Тихон явно колебался. С одной стороны, переть на рожон, не зная, кто впереди и сколько их, было бы глупо, с другой – вернуться назад и доложить, что пес что-то там учуял, но неизвестно что, тоже не самый мудрый ход. Сомнения разрешил сам невидимый противник: одна стрела сломалась об окантовку щита Тихона, вторая рванула его за бармицу. Еще несколько стрел с хрустом впились в щиты дозорных, один из них охнул и припал к шее коня. У Мишки щита не было, и он почувствовал себя словно голым, пригнулся в седле, и тут же над головой свистнуло.

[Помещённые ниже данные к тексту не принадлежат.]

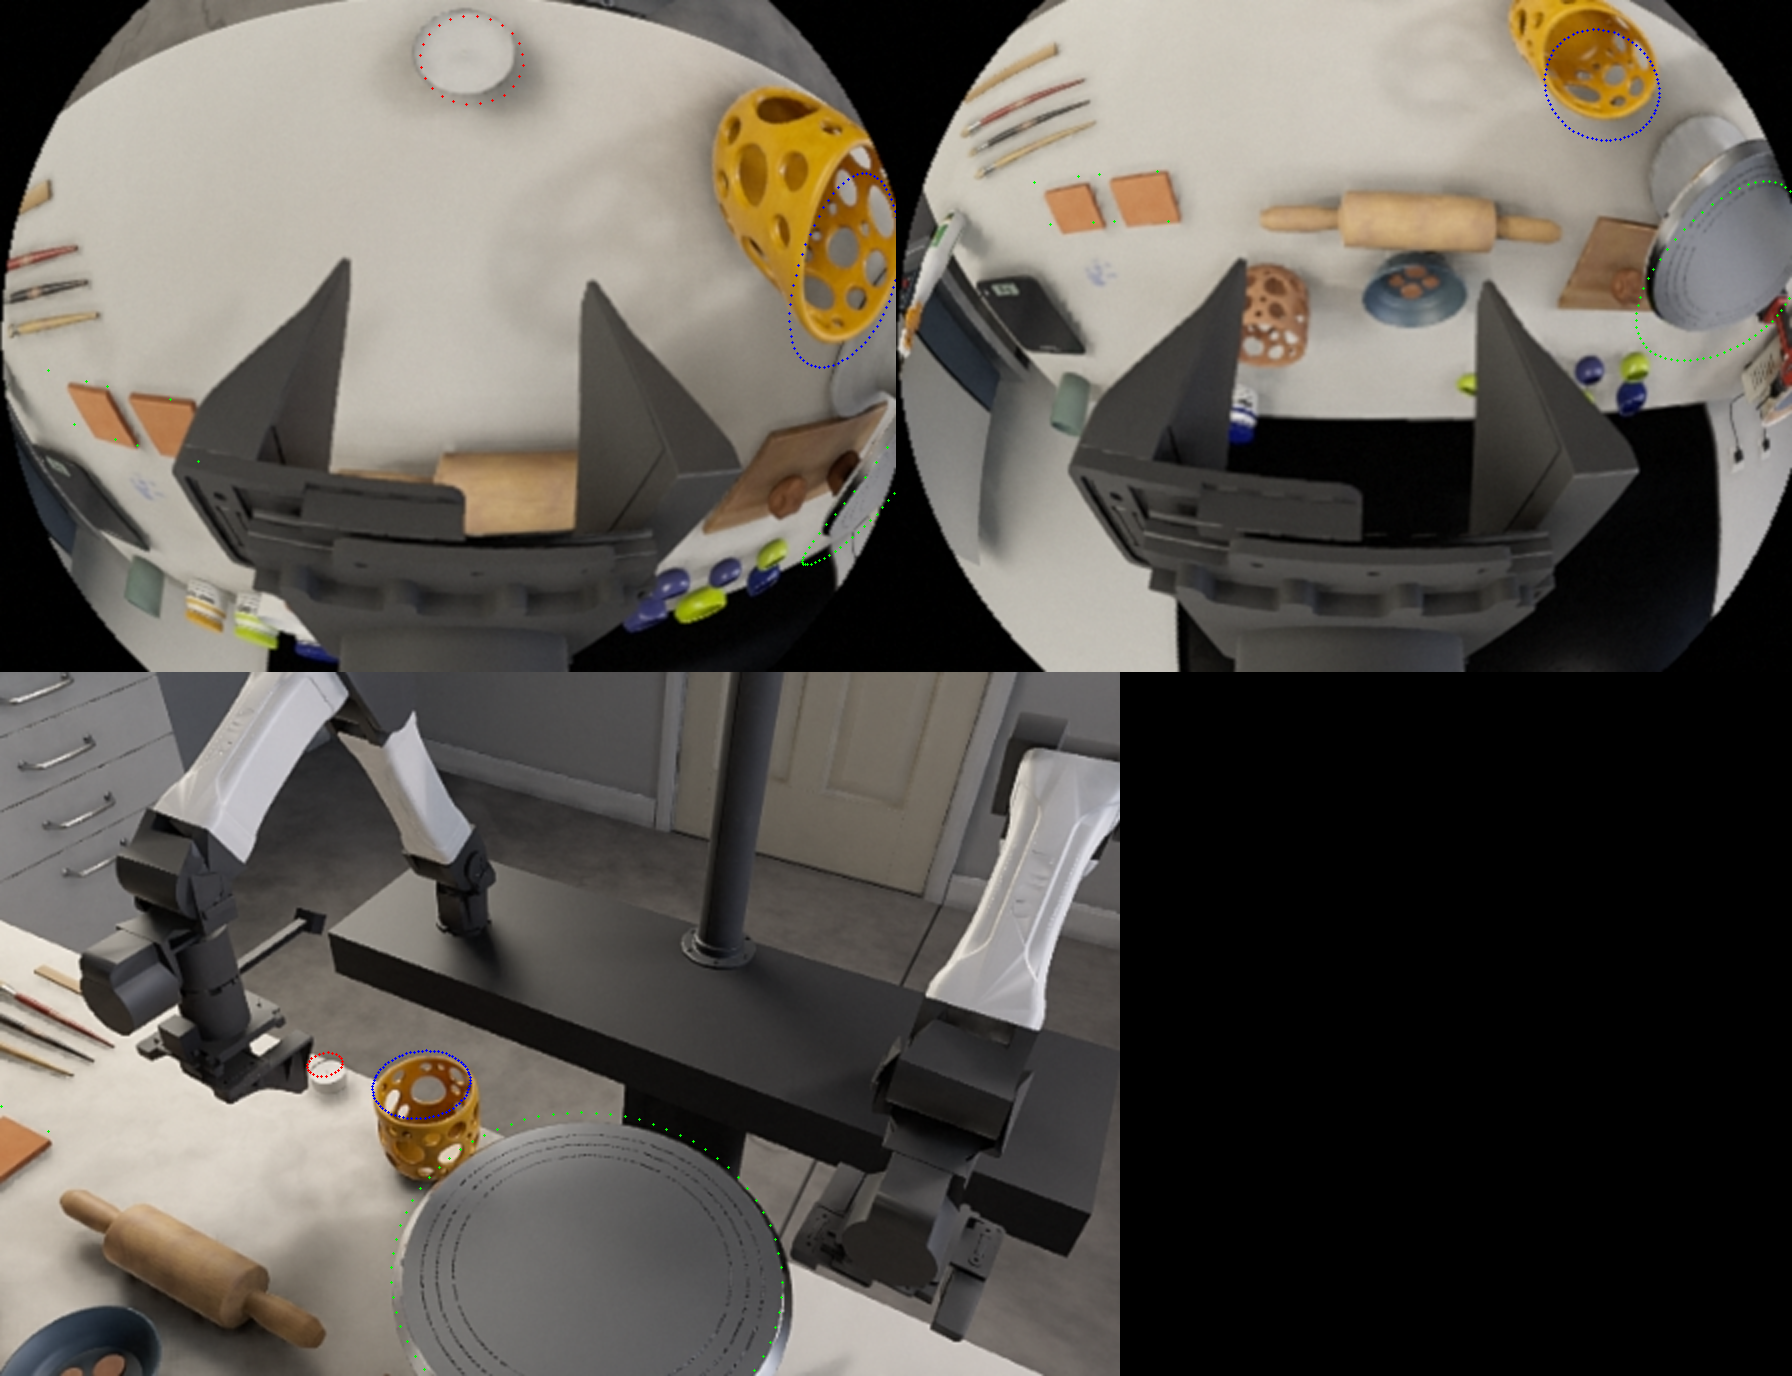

– Назад! Щиты за спину! Гони!
Мишка рванул левый повод, лошадь шарахнулась, и он накренился в седле, чуть не свалившись на землю. Это спасло его от еще одной стрелы, проскочившей под локтем и впившейся лошади в шею. Лошадь вздыбилась и начала валиться вбок, Мишка еле успел выдернуть ногу из стремени и вместе с животным повалился на дорогу. Подхватив выпавший самострел, он рванулся было к ближайшим кустам, но прямо перед его лицом в снег воткнулись две стрелы.
– Не стрелять! Живьем его, живьем! – раздался чей-то злой голос.
«Блин, это меня живьем брать собираются! Влип! Наши ускакали, но скоро вернутся, надо как-то выкручиваться».
Всего в двух десятках шагов на дорогу выскочили трое и, вытягивая из-за поясов топоры, побежали к Мишке. Он перекатился за труп лошади и потащил из сумки болт, слава богу, самострел был взведен заранее. Топот ног все ближе, Мишка осторожно высунулся из-за лошадиной туши и увидел, как на ближайшего мужика кинулся Чиф. Всего один рывок клыков – и мужик с разорванным горлом опрокинулся на спину, второй замахнулся топором, но тут в Чифа ударила стрела. Пес даже не взвизгнул, а почти по-человечески вскрикнул и распластался на снегу.
– Чиф!!! Сволочи, мать вашу!
Болт вмял овчину на груди у подбегающего мужика и, теряя оперение, вошел в тело на всю длину, мужик, сделав по инерции еще несколько шагов, споткнулся о лошадь и упал почти прямо на Мишку.
– Падлы! Всех замочу! На, пидор гнойный!
Мишка вырвал из руки покойника топор и швырнул в третьего лесовика, тот охнул и схватился за колено, свистнул Мишкин кинжал, и тать, брызгая кровью, забился на дороге. Тут же стрела рванула рукав кольчуги, опрокидывая Мишку на спину. Вторая стрела свистнула перед самым лицом и воткнулась в снег.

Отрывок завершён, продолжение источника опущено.